The gut check stays the same regardless of the specific biology. When I encounter something that seems purely destructive, I ask: when was this useful, who did it protect, and at what life stage? And then: what did evolution build to keep this running even when disrupted? The answers aren’t always there. Sometimes things really are neutral drift, or developmental artifacts, or genuine misfires in environments our genomes weren’t built for. But asking the question changes how I approach the problem. In my experience, that’s usually worth the time.
Stay Curious,
Andrew




Love this... I use it every day when patients push back on sunscreen recommendations because they need vitamin D.
I remind them that we are now lucky to live long enough to die of skin cancer, and should take that into account when we buy our vitamin D supplements.

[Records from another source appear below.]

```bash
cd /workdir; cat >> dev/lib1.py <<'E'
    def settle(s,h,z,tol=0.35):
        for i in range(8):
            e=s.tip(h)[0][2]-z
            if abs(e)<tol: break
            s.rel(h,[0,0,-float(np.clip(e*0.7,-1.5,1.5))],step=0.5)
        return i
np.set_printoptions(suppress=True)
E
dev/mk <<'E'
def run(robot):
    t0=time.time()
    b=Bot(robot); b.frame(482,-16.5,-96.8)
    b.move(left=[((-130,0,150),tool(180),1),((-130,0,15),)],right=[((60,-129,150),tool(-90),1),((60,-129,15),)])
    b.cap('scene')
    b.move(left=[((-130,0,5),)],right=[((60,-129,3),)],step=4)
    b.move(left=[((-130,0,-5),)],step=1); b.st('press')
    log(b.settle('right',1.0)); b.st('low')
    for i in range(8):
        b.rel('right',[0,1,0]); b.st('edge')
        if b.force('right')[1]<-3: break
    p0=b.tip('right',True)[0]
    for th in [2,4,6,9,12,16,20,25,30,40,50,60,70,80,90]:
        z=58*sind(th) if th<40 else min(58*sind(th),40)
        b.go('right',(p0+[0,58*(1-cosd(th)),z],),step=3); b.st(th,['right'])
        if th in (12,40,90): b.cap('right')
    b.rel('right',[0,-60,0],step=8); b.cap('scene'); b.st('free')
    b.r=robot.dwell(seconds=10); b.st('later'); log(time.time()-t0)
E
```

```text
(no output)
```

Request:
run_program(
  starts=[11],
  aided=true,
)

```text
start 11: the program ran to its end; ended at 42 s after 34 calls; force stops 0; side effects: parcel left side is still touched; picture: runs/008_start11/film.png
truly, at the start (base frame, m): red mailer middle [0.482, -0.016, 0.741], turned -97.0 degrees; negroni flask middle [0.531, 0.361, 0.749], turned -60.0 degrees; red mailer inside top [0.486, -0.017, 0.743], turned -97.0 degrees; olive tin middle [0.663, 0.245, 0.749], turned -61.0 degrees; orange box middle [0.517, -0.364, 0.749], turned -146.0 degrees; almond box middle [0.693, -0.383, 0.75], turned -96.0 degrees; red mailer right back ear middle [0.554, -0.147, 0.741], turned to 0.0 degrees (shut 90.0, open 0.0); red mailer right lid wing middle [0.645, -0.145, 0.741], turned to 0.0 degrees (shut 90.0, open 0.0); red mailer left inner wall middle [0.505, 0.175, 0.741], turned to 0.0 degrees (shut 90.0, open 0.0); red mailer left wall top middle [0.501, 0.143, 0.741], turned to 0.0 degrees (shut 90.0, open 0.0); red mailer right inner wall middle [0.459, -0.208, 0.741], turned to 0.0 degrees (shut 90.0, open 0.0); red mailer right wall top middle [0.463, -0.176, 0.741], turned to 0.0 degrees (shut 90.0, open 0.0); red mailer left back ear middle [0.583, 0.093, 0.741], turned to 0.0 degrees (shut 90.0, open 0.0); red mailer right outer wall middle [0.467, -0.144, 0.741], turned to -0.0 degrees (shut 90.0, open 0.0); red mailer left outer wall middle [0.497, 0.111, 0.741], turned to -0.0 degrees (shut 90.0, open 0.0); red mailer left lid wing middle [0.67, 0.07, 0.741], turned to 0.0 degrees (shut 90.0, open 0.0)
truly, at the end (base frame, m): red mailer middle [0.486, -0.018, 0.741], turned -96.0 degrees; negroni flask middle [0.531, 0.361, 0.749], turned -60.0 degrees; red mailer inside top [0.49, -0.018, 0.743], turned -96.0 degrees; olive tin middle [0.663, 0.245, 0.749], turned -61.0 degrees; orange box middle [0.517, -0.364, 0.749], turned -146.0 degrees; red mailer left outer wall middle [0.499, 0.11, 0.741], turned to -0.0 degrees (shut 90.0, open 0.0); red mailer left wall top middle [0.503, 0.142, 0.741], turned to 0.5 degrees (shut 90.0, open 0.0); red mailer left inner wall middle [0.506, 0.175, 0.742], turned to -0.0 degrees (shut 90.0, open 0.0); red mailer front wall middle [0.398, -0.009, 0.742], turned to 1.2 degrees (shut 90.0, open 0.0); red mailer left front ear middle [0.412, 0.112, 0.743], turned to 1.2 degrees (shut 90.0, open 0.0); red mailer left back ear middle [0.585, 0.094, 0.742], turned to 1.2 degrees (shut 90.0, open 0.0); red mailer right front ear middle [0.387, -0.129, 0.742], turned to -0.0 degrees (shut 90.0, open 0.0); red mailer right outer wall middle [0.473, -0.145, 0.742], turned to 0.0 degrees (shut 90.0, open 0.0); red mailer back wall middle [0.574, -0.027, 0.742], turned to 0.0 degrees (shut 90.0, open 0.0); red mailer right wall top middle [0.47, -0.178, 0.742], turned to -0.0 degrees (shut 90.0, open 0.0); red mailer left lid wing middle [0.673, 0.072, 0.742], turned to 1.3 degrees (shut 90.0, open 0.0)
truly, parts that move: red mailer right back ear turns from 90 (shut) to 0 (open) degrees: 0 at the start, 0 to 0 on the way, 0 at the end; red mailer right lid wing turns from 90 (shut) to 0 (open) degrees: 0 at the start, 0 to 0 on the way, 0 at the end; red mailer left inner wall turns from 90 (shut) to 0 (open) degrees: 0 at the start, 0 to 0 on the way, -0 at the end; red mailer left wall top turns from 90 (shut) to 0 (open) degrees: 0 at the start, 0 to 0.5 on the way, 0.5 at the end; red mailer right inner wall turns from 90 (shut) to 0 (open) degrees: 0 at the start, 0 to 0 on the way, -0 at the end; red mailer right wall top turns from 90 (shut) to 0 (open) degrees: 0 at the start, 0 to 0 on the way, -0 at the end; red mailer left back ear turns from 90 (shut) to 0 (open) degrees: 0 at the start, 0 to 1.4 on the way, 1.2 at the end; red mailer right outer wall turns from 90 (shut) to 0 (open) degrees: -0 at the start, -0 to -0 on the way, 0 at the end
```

Thank you, Andrew. I agree that evolution is a valuable frame to understand disease. Even for conditions we label “genetic,” it was often environmental pressure that selected those traits in the first place. As an environmental epidemiologist, I can’t stop at the explanation that some conditions persist simply because they emerge after reproductive age. That may explain why natural selection doesn’t eliminate them. It doesn’t explain why they manifest — or worsen — when they do. So I add another variable: exposure. If amyloid serves protective functions under certain conditions, trouble may begin when susceptibility meets the wrong environment. ApoE4, for example, alters how the brain handles amyloid and increases vulnerability to Alzheimer’s disease. Add environmental stressors — such as lead exposure — and risk may rise further. The same pattern appears elsewhere. Cystic fibrosis is genetic, but exposure to secondhand smoke or elevated air pollution can make exacerbations more frequent and more severe.